One month in and it is spreading up into my neck from my right arm. Dictated reviews will be continuing until I know more about what I am dealing with.
List Item: Watch all of the “1001 Movies You Must See Before You Die”
Title: The Goddess (Shen nu)
Director: Wu Yonggang
Year: 1934
Country: China
The ‘tart with a heart’ is one of the most recognizeable character tropes in fiction. When I first read up about The Goddess I thought that I might see a very early incarnation of this stock character; instead I saw a prostitute depicted in a very different light.
The fact that the unnamed main character has turned to prostitution to support herself and her son is very matter of fact. The film square the places the blame for her situation and everything that follows on society. In particular, the society of Shanghai. This booming city depicted as never sleeping with fog in the day and bright lights at night.

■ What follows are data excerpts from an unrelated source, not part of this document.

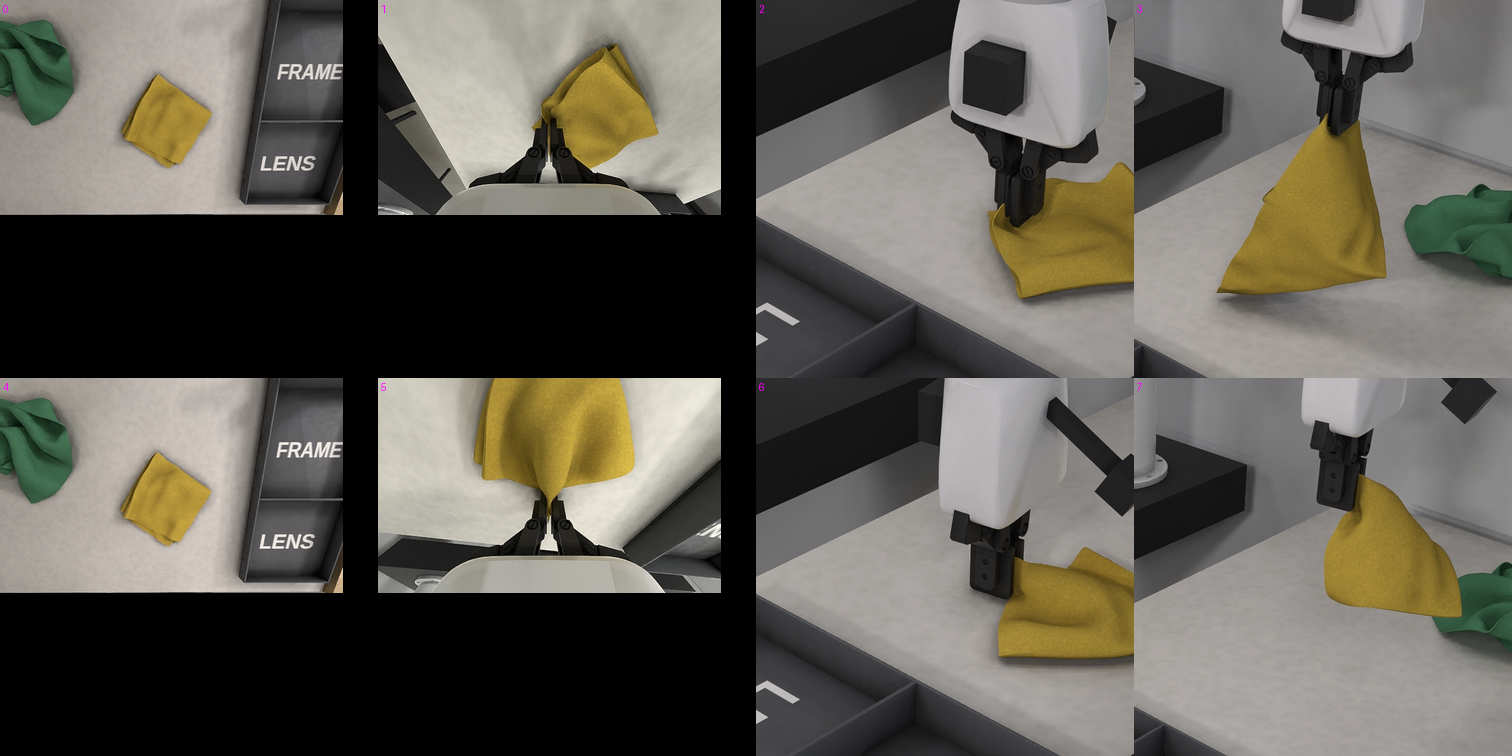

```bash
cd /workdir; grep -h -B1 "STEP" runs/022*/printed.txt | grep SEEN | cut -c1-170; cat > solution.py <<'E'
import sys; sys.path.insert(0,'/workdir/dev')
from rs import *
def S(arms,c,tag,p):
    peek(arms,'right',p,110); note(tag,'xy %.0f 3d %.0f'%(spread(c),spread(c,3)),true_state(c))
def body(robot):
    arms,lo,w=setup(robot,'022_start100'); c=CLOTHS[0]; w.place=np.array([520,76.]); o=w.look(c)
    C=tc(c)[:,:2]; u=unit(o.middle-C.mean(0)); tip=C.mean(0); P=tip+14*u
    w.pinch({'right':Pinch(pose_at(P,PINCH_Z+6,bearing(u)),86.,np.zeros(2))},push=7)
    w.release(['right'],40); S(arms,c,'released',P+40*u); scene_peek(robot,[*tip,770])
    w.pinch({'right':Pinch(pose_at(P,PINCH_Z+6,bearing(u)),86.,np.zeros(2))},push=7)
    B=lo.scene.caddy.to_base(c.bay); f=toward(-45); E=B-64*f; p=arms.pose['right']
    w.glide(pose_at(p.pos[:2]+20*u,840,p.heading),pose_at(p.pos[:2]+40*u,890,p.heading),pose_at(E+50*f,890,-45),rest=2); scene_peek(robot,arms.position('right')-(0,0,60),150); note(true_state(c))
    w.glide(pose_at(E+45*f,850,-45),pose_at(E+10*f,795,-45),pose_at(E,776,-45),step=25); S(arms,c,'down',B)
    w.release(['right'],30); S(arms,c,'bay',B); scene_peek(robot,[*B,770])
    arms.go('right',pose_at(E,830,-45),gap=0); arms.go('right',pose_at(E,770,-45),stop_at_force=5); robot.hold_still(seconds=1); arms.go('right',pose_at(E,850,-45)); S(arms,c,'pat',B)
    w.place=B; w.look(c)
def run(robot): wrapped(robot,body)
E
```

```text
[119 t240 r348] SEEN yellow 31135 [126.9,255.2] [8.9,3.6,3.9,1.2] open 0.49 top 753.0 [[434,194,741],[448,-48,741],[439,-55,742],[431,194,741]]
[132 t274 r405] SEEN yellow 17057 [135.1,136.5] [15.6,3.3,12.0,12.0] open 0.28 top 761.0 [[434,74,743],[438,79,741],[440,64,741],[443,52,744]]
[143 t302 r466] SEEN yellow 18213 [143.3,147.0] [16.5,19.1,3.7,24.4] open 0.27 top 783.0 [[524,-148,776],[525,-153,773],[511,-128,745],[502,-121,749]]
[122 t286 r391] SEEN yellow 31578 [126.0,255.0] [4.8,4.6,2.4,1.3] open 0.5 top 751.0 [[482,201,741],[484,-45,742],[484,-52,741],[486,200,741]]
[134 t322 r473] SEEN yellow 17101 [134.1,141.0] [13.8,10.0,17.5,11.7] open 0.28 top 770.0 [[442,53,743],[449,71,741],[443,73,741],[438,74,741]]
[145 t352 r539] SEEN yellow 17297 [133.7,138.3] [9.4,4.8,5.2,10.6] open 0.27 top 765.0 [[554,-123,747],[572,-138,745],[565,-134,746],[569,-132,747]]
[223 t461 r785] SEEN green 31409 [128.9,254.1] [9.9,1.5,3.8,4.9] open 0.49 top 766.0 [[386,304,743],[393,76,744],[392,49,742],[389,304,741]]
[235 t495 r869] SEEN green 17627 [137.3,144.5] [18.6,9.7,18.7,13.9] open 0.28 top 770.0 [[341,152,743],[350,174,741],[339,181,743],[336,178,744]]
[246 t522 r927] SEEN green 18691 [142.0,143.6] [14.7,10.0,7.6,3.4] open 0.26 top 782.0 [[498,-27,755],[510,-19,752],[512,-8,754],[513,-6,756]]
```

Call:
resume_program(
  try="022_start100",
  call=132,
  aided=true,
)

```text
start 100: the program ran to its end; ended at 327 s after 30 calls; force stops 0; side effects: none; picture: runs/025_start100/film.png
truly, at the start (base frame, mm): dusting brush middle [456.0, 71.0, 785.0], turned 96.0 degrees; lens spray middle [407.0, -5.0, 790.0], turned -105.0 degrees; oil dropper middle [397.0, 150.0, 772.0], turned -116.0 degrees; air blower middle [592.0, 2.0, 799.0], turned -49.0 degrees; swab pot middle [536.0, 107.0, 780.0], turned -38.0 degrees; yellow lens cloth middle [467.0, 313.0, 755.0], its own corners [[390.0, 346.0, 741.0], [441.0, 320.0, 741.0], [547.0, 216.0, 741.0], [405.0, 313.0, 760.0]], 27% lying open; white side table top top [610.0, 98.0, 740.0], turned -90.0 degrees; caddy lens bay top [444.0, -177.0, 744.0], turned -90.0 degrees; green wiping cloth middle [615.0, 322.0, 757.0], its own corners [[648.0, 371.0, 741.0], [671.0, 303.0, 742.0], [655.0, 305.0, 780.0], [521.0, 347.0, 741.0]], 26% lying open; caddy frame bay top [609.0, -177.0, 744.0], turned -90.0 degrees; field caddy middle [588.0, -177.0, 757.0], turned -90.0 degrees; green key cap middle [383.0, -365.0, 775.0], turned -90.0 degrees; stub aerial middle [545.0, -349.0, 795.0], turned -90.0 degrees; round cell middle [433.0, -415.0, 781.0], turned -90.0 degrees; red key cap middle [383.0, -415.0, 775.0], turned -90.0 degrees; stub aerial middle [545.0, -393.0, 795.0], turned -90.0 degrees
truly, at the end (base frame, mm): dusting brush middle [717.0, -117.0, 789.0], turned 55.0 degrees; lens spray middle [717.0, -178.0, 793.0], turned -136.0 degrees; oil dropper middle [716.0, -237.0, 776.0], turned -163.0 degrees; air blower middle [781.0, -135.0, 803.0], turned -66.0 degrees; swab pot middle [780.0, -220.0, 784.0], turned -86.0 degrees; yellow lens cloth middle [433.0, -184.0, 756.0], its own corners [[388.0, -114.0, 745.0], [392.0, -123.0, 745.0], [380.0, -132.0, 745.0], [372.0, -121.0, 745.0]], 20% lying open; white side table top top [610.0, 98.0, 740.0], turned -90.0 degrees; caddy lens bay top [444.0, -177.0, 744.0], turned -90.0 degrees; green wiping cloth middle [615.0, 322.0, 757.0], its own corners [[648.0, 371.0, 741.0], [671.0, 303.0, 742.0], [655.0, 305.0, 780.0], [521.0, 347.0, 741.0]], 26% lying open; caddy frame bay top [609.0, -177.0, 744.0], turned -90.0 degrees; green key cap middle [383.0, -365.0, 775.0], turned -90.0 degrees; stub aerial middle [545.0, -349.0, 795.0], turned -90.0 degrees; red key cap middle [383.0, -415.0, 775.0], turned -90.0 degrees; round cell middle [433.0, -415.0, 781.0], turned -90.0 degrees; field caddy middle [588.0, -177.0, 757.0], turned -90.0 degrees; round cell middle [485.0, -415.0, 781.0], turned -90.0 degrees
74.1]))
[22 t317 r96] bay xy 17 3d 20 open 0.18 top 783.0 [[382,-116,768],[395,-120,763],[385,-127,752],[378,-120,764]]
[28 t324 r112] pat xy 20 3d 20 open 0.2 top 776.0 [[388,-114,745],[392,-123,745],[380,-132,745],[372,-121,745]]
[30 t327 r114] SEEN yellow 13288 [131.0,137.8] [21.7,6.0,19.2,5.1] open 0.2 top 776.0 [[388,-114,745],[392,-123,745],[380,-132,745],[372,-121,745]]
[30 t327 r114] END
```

I have seen critiques of this film which say that Shanghai and the accompanying society are the only bad guys of this film. That the gambler who terrorises the prostitute, steals her money and generally makes her live a life of fear is just a symptom of the toxic society. I found myself hurling expletives at the screen as he bullishly took all he could from her, but I see their point.
The fact that this film is silent doesn’t really matter, Ruan Lingyu is able to recapture your attention the moment it begins to waver due to the lack of dialogue and ambient sounds. Knowing that the actress later killed herself at the tender age of 24 just adds to the tragedy depicted in the film.
Thanks to The Goddess I want to know more about Ruan Lingyu so will be double billing this with Centre Stage in order to learn more. As for now I’m greatly impressed that in 1934 a film such as this could be made. In terms of context this film was released around the time that the U.S. film industry was slapped by the Hays Code. There’s no way a film such as The Goddess could have been made in the U.S. and still found a way to blame the society rather than the individual.
Sad thing is a lot of prejudice that we see in this film still exists to this day. I can imagine the parents of my own secondary school (both where I taught and where I went myself) exhibiting similar behaviour when learning that their child is friends with the child of a prostitute.
Title: Centre Stage (Ruan Lingyu)
Director: Stanley Kwan
Year: 1991
Country: Hong Kong
The idea of someone being killed by the press is so common nowadays. It’s something that we better about when any celebrity (actor, athlete, musician etc.) dies prematurely having been hounded by journalists. Having now watched both The Goddess and Centre Stage it is very clear that this was the same with 24 year old (25 if you are Chinese) Ruan Lingyu. It is just despicable that this was happening 80 years ago and still continues to this day.
The interesting thing about Centre Stage is that they decided not to play as a straight biographical film. Instead you have to three threads of film all intertwining to make one cohesive whole.
First we have the regular reenactments featuring a stellar Maggie Cheung in the title role (her retirement from acting 10 years ago is a huge loss to Chinese cinema). This is the main part of the film. Interweaving with this are real excerpts from the films of Ruan Lingyu as well as documentary footage/interviews with the cast, crew, historians and people who actually knew Ruan Lingyu.
By doing this they really are lending credence to their re-enactments. It is a well known saying that you should never know how the sausage is made, but in the case of Centre Stage is fantastic to see some of the behind the scenes footage. Even if some of them were clearly choreographed for the sake of story.
I think there are very few of us who able to understand how Ruan Lingyu would have been feeling there any point in this film. In many ways she was a very strong woman, but also fragile. At this time China was undergoing so much and the pressure she would have felt to be this beacon of modern womanhood must have been overwhelming.
What gets me is how she was singled out by the press because she dared to star in a film that depicted the press as monsters. They chose to pick an easy target to destroy as they could not accept the mirror being shown to them.
She was by no means the first Chinese movie star to take their own life; she knew an actress who had done this at age 21 a few years earlier. Ruan Lingyu, however, was the first megastar to do so. So many of her films are now considered lost. The number that survive appear to be somewhere in the region of 6 to 8 with dozens lost to the ages. Who knows what she could have accomplished after the age of 24 if she’d not been made such a vicious target.